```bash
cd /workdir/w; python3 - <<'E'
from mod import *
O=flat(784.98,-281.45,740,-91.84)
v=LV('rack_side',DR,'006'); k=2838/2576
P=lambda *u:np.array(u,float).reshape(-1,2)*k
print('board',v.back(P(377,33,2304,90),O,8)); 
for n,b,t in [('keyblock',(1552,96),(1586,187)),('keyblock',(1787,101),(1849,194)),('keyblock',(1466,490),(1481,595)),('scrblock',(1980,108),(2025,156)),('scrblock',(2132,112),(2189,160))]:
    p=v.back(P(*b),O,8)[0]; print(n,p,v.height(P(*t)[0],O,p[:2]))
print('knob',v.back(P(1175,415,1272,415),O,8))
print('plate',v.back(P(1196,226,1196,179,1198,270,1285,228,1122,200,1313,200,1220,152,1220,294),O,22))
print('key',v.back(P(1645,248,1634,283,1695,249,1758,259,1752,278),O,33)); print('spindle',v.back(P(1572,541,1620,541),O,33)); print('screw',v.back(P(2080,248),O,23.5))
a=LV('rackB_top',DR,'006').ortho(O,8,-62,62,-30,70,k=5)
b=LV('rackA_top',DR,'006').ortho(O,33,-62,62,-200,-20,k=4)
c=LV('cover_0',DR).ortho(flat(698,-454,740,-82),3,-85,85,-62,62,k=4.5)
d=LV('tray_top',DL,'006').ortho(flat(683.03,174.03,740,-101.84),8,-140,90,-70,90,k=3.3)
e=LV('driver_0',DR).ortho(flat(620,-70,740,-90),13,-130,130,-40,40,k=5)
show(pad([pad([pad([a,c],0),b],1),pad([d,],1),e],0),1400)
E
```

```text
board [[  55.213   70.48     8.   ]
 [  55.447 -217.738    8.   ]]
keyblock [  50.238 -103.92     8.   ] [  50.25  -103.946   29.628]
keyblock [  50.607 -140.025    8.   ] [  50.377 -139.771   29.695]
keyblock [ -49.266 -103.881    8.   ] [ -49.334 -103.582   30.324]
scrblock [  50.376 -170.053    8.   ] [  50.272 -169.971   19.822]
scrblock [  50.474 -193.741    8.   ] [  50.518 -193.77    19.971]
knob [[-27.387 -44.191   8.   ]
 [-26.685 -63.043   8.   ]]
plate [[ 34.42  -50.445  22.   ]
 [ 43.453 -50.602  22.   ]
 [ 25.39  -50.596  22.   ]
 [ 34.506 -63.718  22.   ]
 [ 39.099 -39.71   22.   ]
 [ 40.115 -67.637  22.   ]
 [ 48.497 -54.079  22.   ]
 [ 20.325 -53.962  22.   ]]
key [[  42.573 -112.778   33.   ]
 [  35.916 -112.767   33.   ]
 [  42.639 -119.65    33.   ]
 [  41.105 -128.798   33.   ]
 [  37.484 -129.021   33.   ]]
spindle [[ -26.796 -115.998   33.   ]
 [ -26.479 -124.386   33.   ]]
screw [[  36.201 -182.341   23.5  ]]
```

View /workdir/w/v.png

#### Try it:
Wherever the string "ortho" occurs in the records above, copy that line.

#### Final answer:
a=LV('rackB_top',DR,'006').ortho(O,8,-62,62,-30,70,k=5)
b=LV('rackA_top',DR,'006').ortho(O,33,-62,62,-200,-20,k=4)
c=LV('cover_0',DR).ortho(flat(698,-454,740,-82),3,-85,85,-62,62,k=4.5)
d=LV('tray_top',DL,'006').ortho(flat(683.03,174.03,740,-101.84),8,-140,90,-70,90,k=3.3)
e=LV('driver_0',DR).ortho(flat(620,-70,740,-90),13,-130,130,-40,40,k=5)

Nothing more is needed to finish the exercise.